En este sentido, el crítico Julio Premat plantea en un ensayo reciente cómo la cuestión de la vanguardia está en el centro de muchas de las poéticas más exigentes de la literatura latinoamericana desde los años noventa del siglo XX. De acuerdo con Premat, uno de los rasgos propios de la literatura argentina - y aquí encuentra concomitancias con otras literaturas en lengua española - es que viene siendo recorrida por lo que Damián Tavarovsky llamaba “el fantasma de la vanguardia”: un número atendible de autores argentinos de comienzos de los dosmiles o bien presentan una cierta propensión a considerar la idea de vanguardia un valor refugio, o bien muestran una obsesión por desarraigar el concepto de sus limitaciones históricas para así hacer en parte operativas en el presente algunas de sus características. Las figuraciones del yo que aparecen en muchos autores contemporáneos, algunas de las cuales analiza Premat, más allá de ser una fórmula o una moda, se ponen a funcionar como un recurso en un proyecto de hibridar de nuevo literatura y vida, esfuerzo que fue central en los programas de la vanguardia. Sin esta voluntad de cuestionar el estatuto de lo literario y sus límites, sin el proyecto de encarar el hecho literario desde la lógica de un cierto experimentalismo, de una cierta transgresión en lo político o de una búsqueda de un lenguaje que dé nuevas respuestas a los problemas que la literatura enfrenta, valores tradicionalmente asignados a la vanguardia, a menudo la figuración del yo se vuelve un ejercicio solipsista o gratuito y corre el riesgo de perder interés.
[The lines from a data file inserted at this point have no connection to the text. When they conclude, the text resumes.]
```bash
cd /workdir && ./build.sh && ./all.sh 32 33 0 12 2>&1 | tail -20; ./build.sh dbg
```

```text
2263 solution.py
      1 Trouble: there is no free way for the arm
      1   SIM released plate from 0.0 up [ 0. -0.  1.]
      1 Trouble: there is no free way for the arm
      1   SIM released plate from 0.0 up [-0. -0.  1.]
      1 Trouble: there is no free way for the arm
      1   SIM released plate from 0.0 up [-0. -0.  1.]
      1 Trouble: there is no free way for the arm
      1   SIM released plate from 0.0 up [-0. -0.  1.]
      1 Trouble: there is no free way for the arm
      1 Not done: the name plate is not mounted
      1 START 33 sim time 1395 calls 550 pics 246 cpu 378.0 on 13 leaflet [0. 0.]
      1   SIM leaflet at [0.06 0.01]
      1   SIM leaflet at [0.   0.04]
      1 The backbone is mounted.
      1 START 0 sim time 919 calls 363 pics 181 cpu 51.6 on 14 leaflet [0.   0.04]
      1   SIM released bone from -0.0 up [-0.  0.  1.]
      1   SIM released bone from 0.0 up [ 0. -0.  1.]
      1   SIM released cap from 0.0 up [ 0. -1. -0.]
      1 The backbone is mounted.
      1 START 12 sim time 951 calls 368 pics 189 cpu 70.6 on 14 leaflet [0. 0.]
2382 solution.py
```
Este juego de problemas o asuntos destaca en la obra de Roberto Bolaño. Autoficción y vanguardia se dan la mano particularmente en Los detectives salvajes, verdadero retrato generacional más autoficticio que autobiográfico, donde Bolaño acompaña el devenir de una miríada de personajes pertenecientes a los infrarrealistas – los “realvisceralistas”, así llamados en su novela –, grupo poético mexicano al que perteneció el autor, disfrazados en su mayor parte con nombres ficticios en un subyugante juego de identidades. El componente autobiográfico en la novela forma parte de un mundo ficcional donde Bolaño se toma el trabajo de desmitificar con ironía el campo literario de la neovanguardia mexicana de los sesenta y setenta, desarticulando sus utopías e ingenuidades, pero construyendo al hacerlo una mitología que homenajea en la derrota a sus personajes entre la realidad y la ficción. Al leer a Bolaño, muchos quisimos ser detectives salvajes, quisimos encontrar, junto a Ulises Lima y a Arturo Belano, a nuestra particular Cesárea Tinajero por los desiertos de Sonora. Si disfrutamos tanto del viaje de los personajes de esa novela en pos de alcanzar un fragmento siquiera mínimo del absoluto que prometía la literatura o el arte, es porque a una parte de nosotros también nos habría gustado que nos fuera la vida en hallar aquello no contaminado por la derrota de todas las utopías. A pesar de la muerte de toda posibilidad de vanguardia, de la melancolía o el desencanto que nos invade al término de la novela, comulgamos con aquello de lanzarse una vez más a los caminos contra todo pronóstico, para vivir la ficción – o hacer que la ficción viva en nosotros – de ser redimidos por la literatura y, de alguna manera, salvar la vida, al menos el tiempo en que esos personajes habiten en nuestra imaginación. 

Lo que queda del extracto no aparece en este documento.